Parietal control of attentional guidance: The significance of sensory, motivational and motor factors

Abstract

The lateral intraparietal area (LIP), a portion of monkey posterior parietal cortex, has been implicated in spatial attention. We review recent evidence showing that LIP encodes a priority map of the external environment that specifies the momentary locus of attention and is activated in a variety of behavioral tasks. The priority map in LIP is shaped by task-specific motor, cognitive and motivational variables, the functional significance of which is not entirely understood. We suggest that these modulations represent teaching signals by which the brain learns to identify attentional priority of various stimuli based on the task-specific associations between these stimuli, the required action and expected outcome.

Introduction

Judicious selection is at the heart of goal directed behavior.

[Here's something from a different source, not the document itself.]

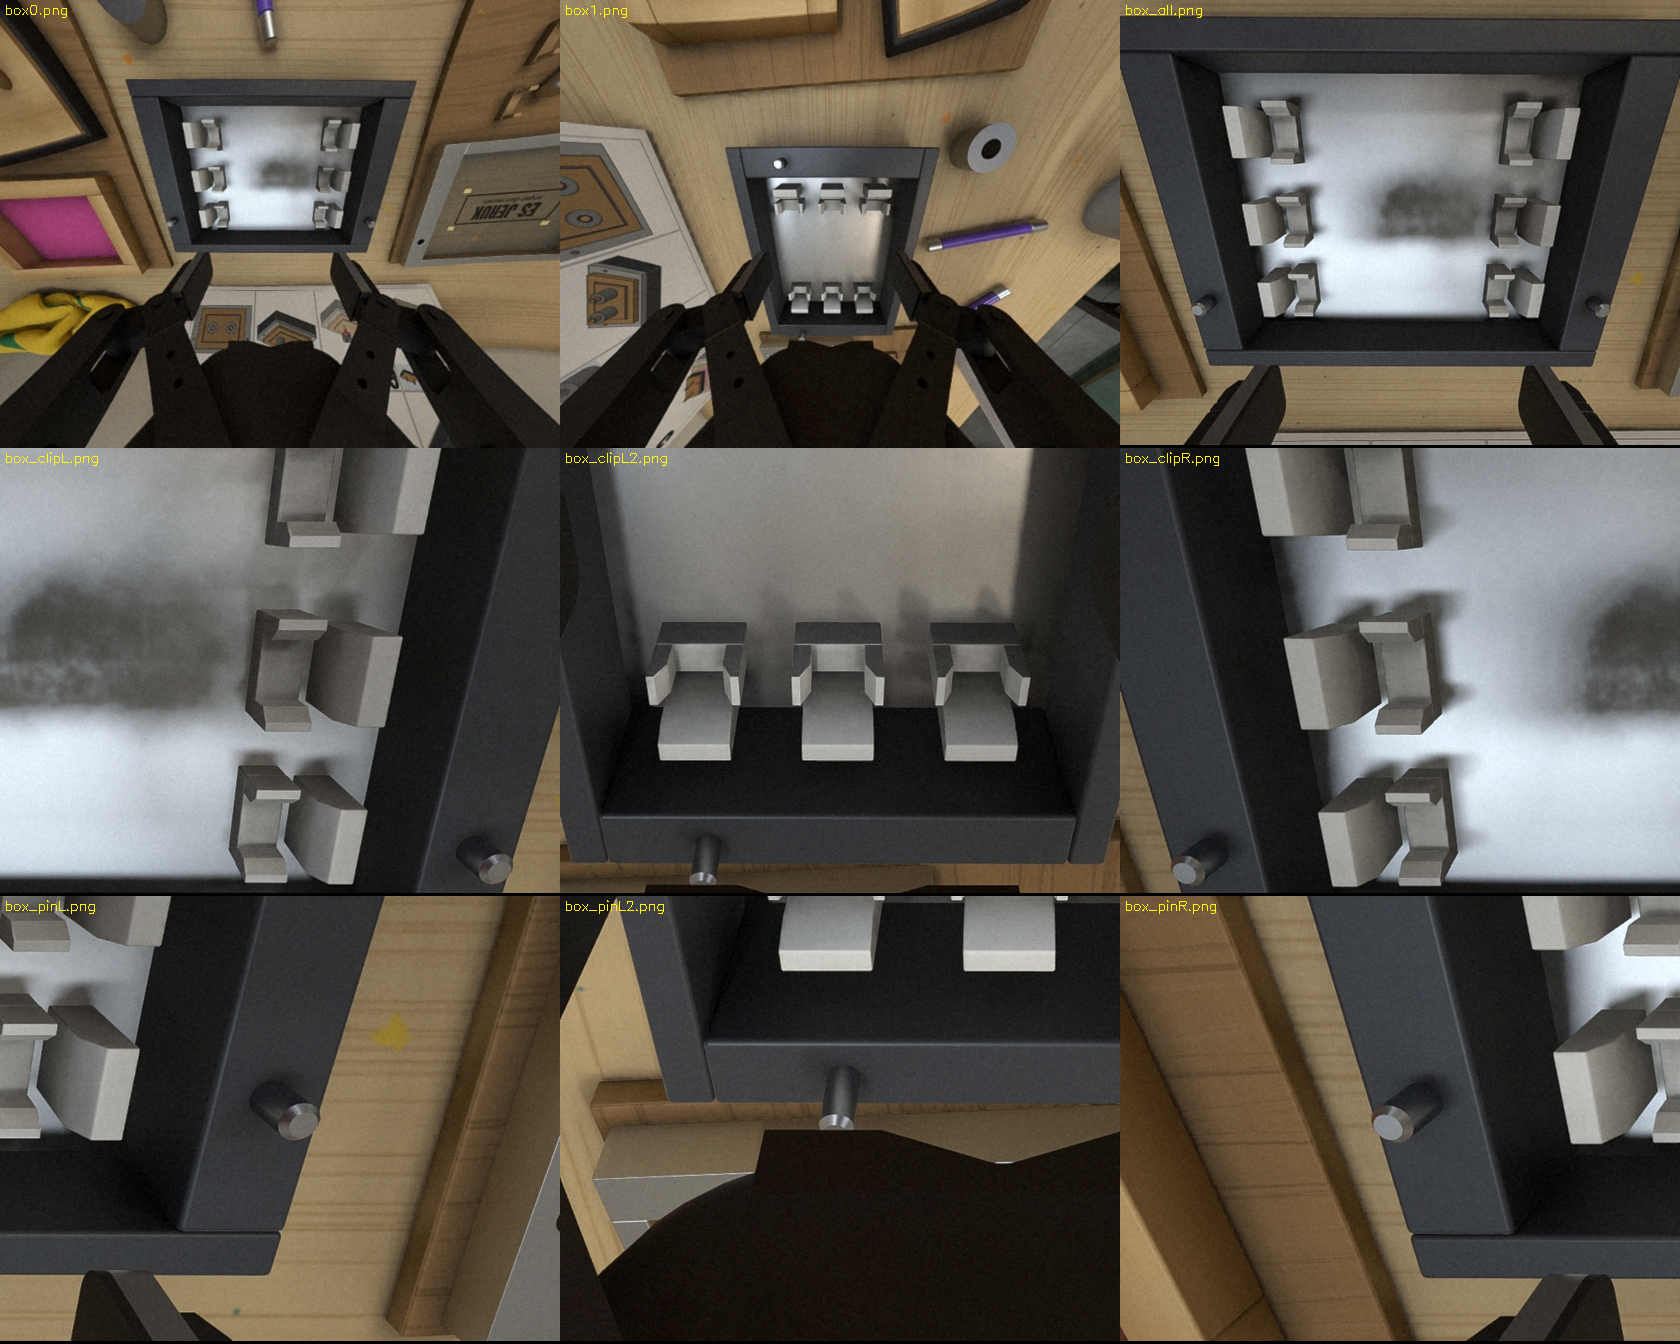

To select appropriately in a complex environment an intelligent agent (be it a person, a rat or a monkey), must solve two problems. First, the agent must identify the most relevant source of information from among many potential alternatives. Second, it must be able to focus on the relevant source and block out irrelevant distractions. In both intuitive and scientific terms, we think of the cognitive operations that allow such adaptive selection as falling into the broad realm of “attention”.

It is often claimed that attention is necessary for overcoming capacity limitations inherent in neural processing. Because the brain is “bombarded” with more sensory information than it can process in depth, the argument goes, attention is needed to prioritize and limit the amount of information that reaches higher processing stages at any one time. However, the need for selection remains even in simple environments that do not seriously tax capacity limitations. Even in such environments, we must decide which objects are helpful to us and which are not. The essence of attention is therefore the act of assigning credit, or identifying the sources of information that are most relevant in a given context. Generally this decision requires learning about the statistical contingencies between various objects, actions and outcomes. It follows that attention must be a dynamic selection mechanism that is exquisitely sensitive to immediate task demands.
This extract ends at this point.